BVSC-Zugló
- Full name: Budapesti Vasutas Sport Club-Zugló Közhasznú Egyesület
- Short name: BVSC-Zugló
- Founded: 1911; 115 years ago
- Ground: Szőnyi úti Stadion, Budapest
- Capacity: 12,000
- Owner: Kristóf Szatmáry
- Manager: József Csábi
- League: NB II
- 2025–26: NB II, 7th of 16
- Website: http://www.bvsc.hu/
| Home colours | Away colours |

= Budapesti VSC =

Sports club in Hungary

Budapesti Vasutas Sport Club-Zugló commonly known as BVSC-Zugló is a professional football club based in Zugló, Budapest, Hungary, that competes in the Nemzeti Bajnokság II.
The club was founded in 1911. Its football section became closed in 2001, but has now reopened, while other sections that are still operational are table tennis, wrestling, water polo. The table tennis department won the European Cup of 1980 and several national championships.

The football team reached in the years 1996 and 1997 twice the Hungarian Cup final and was runner up in the national championship in 1996.

==History==
On 18 July 2012, BVSC started an adult team after 10 years of pause. The team are going to compete in the Budapest Labdarugó Szövetség IV.

In 2019, the club were promoted to the Budapest bajnokság I after winning the 2018-19 Budapest bajnokság II.

In May 2020, the club were promoted to the Nemzeti Bajnokság III after finishing first in the Budapest championship. The 2019-20 Budapest Bajnokság I was interrupted and finally terminated due to the COVID-19 pandemic. Gábor Horváth, director of the football department, said that the club were eligible to enter the 2020-21 Nemzeti Bajnokság III and the club would meet all the requirements to play at the third tier.

On 28 July 2021, former Hungarian national team player, Ákos Buzsáky, was appointed. The main aim of the club was to get promoted to Nemzeti Bajnokság II.
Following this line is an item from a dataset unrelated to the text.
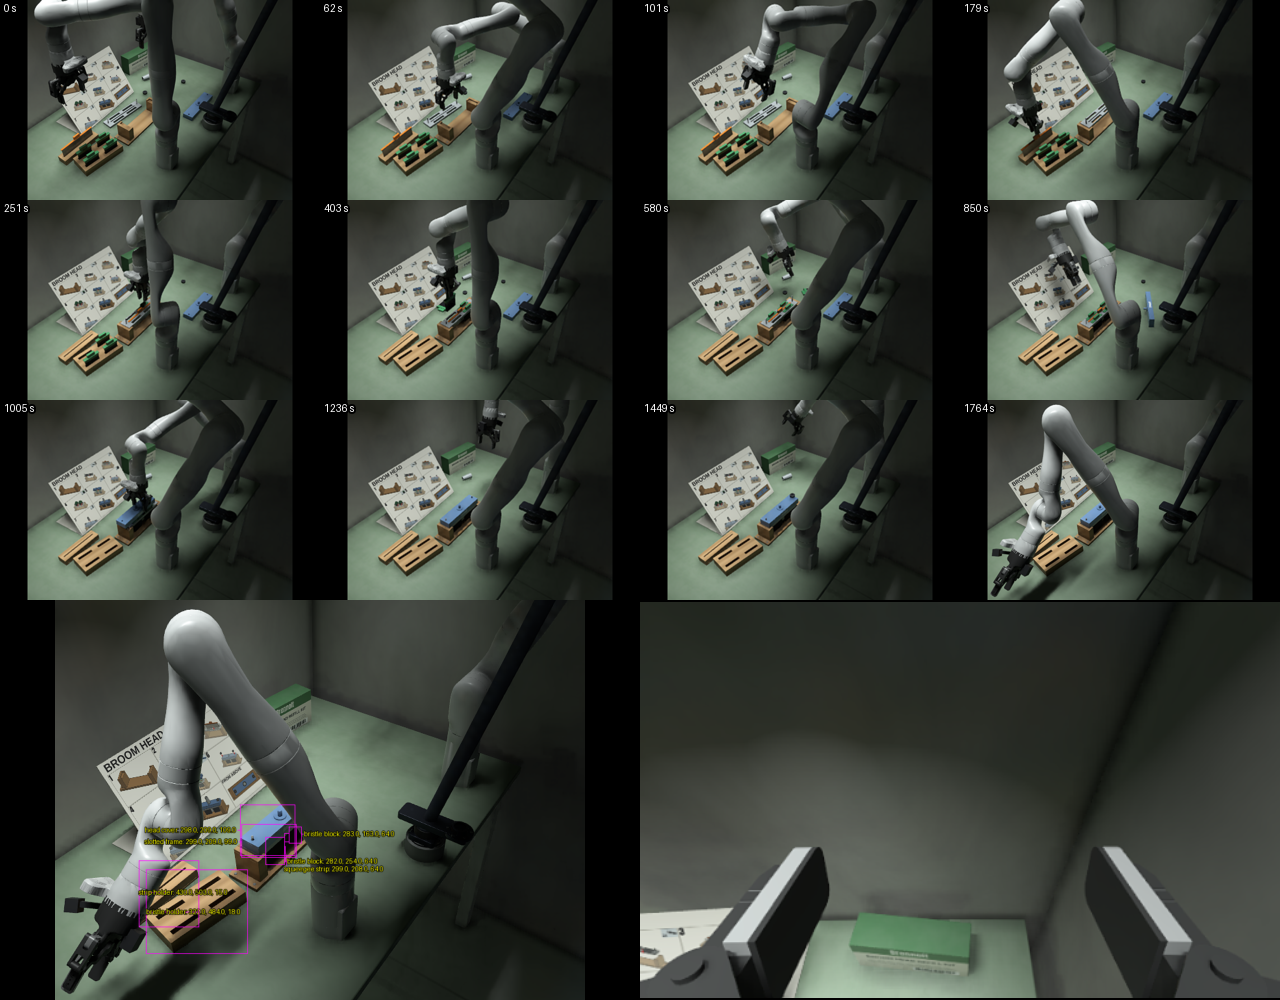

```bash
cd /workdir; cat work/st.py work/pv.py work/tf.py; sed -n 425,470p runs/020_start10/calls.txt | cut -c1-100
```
In the 2020-21 Nemzeti Bajnokság III season, the club finished second.

In March 2022, the club announced that refugees from the Russo-Ukrainian War can do sports for free at the club.

On 1 June 2022, Ákos Buzsáky was removed from his position.

On 22 June 2022, Flórián Urbán was appointed as the new manager of the club.

In 2022–23, BVSC-Zugló finished 1st in NB III East and promotion to NB II for the first time in history in 20 years via promotion relegation play-off after defeat Szentlőrinc 1-2 and play in second tier since 2003–04.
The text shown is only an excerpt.